That was a little confusing, so Berlin’s concept of liberty was featured in her book.

Your link goes to:

In Two Concepts of Liberty Berlin sought to explain the difference between two (out of more than two hundred, he said) different ways of thinking about political liberty. These, he said, had run through modern thought, and were central to the ideological struggles of his day. Berlin called these two conceptions of liberty negative and positive.[23]

Berlin’s treatment of these concepts was less than fully even-handed from the start: while he defined negative liberty fairly clearly and simply, he gave positive liberty two different basic definitions, from which still more distinct conceptions would branch out. Negative liberty Berlin initially defined as freedom from, that is, the absence of constraints on the agent imposed by other people. Positive liberty he defined both as freedom to, that is, the ability (not just the opportunity) to pursue and achieve willed goals; and also as autonomy or self-rule, as opposed to dependence on others. These are not the same.

Berlin’s account was further complicated by combining conceptual analysis with history. He associated negative liberty with the liberal tradition as it had emerged and developed in Britain and France from the seventeenth century to the early nineteenth. He later regretted that he had not made more of the evils that negative liberty had been used to justify, such as exploitation under laissez-faire capitalism; in Two Concepts, however, negative liberty is portrayed favourably, and briefly.

It is on positive liberty that Berlin focused, since it was, he claimed, both a more ambiguous concept, and one which had been subject to greater and more sinister transformation, and ultimately perversion. …

Earlier there’s this tidbit:

The best-known and most controversial facet of his writings on the relationship of history to the sciences was his discussion of the problem of free will and determinism, which in his hands took on a distinctly moral cast.[7]

In Historical Inevitability Berlin radically questioned determinism (the view that human beings do not possess free will, that their actions and indeed thoughts are predetermined by impersonal forces beyond their control) and historical inevitability (the view that all that occurs in the course of history does so because it must, that history pursues a particular course which cannot be altered, and which can be discovered, understood and described through laws of historical development).

Where? In her(?) book(?) ?

But ‘pluralism’, as explicitly defined by Berlin and others, does not cover Berlin’s empiricism, or his historicism, or his awareness of the fallibility of human knowledge, or his belief in the primary importance of individuals as opposed to generalisations and abstractions, or his emphasis on the importance of free choice (which, while he sought to found it on pluralism, in fact appears to be partly independent of it).

I’m curious out of those 16K plus words, where is

Examined?

I had some extra time this morning so danced up and down the many sections in that article, could not find what you were implying, or how the notion of Positive Liberty ties into 'freeing oneself from our constraints.

Positive liberty he defined both as freedom to, that is, the ability (not just the opportunity) to pursue and achieve willed goals; and also as autonomy or self-rule, as opposed to dependence on others.
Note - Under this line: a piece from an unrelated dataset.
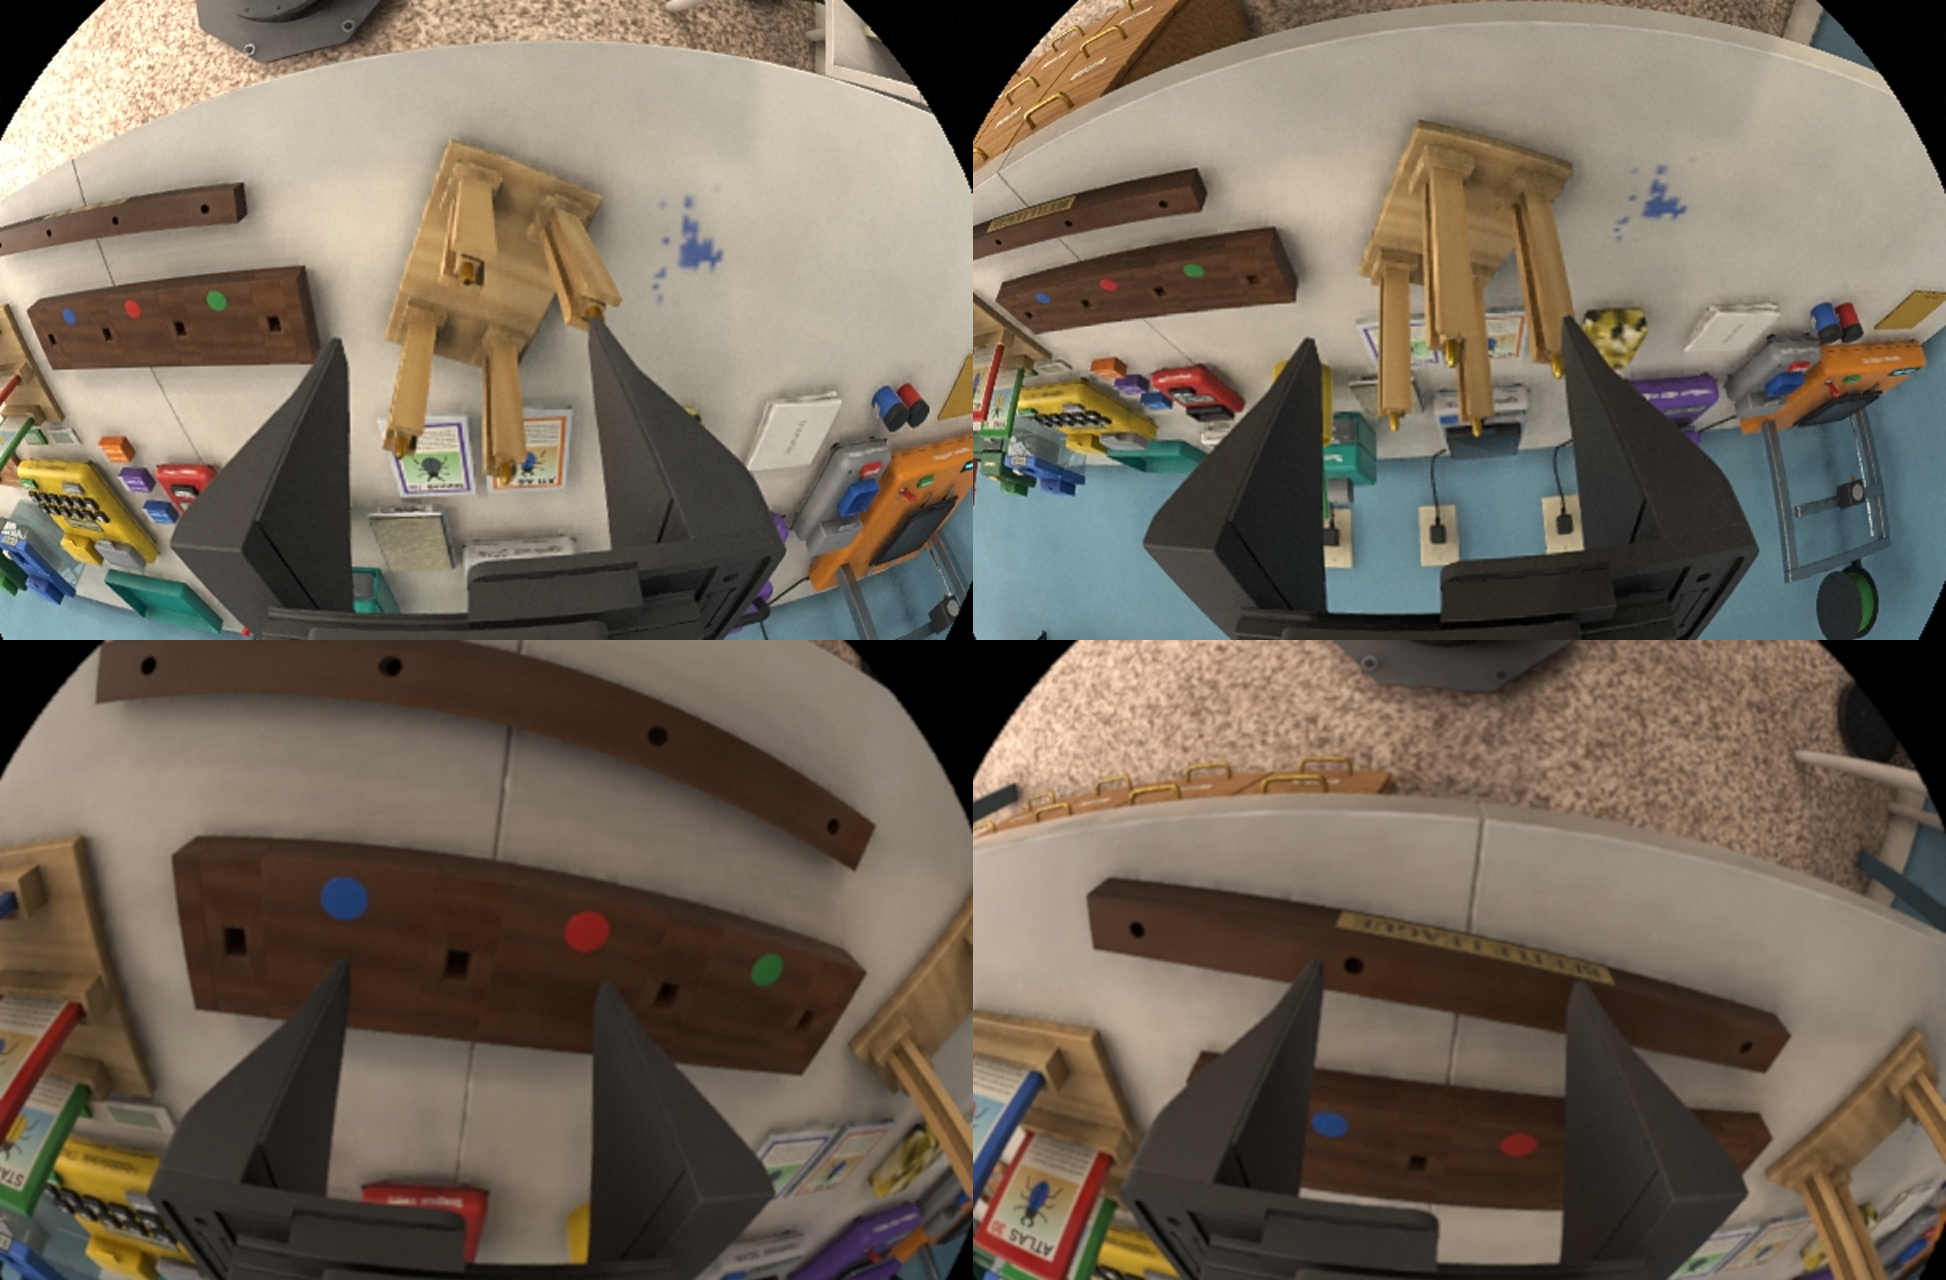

Your desire to critique philosophy overrides your ability to read some words. Does the quote, quoted twice, not answer your question? Does the life work of a philosopher need to be perfect for one part of it to be useful?

Stop being so touchy. Philosophy is all about people critiquing and complaining about the blind spots in the ideas of others.

Me?.. I’m simply trying to find some real world relevance.

I read the words, I think about the words, they are sort of self evidence and sort of interesting and curiously naive - And I wonder where should one go with that?

Where’s the transition from some idealistic formulation to the real world as we exist in?

No person is full “autonomy” - we humans depend on others in a myriad of ways, with most going unrecognized. Even the autocrat “calling all the shots” is constrained by tides of advisors and bureaucracies and resource realities.

These are fun notions to play with - I’m just asking how do they assist when it comes to our lives and the rubber hitting the road, so to speak.

If it’s useful, shouldn’t it be discussable?
How is it useful?

I’m not touchy you are.

Discussing would be great. Not what you’re doing.

The story is written by a woman who was raised to be one of many wives, to do what the men in her life told her to do, to wait for the end times, never take medicine, or go to school. It meant something to her. It was taught to her at Cambridge University.

I’m pointing out the self indulgent hollowness of much of academic philosophy.
Which seems to trigger much umbrage in you.

And your OP read:

Where I was faced with,

Isaiah Berlin (1909–97) was a naturalised British philosopher, historian of ideas, political theorist, educator, public intellectual and moralist, and essayist. He was renowned for his conversational brilliance, his defence of liberalism and pluralism, his opposition to political extremism and intellectual fanaticism, and his accessible, coruscating writings on people and ideas. His essay Two Concepts of Liberty (1958) contributed to a revival of interest in political theory in the English-speaking world, and remains one of the most influential and widely discussed texts in that field: admirers and critics agree that Berlin’s distinction between positive and negative liberty remains, for better or worse, a basic starting point for discussions of the meaning and value of political freedom. Later in his life, the greater availability of his numerous essays began to provoke increasing interest in his work, particularly in the idea of value pluralism; that Berlin’s articulation of value pluralism contains many ambiguities and even obscurities has only encouraged further work on this rich and important topic by other philosophers. …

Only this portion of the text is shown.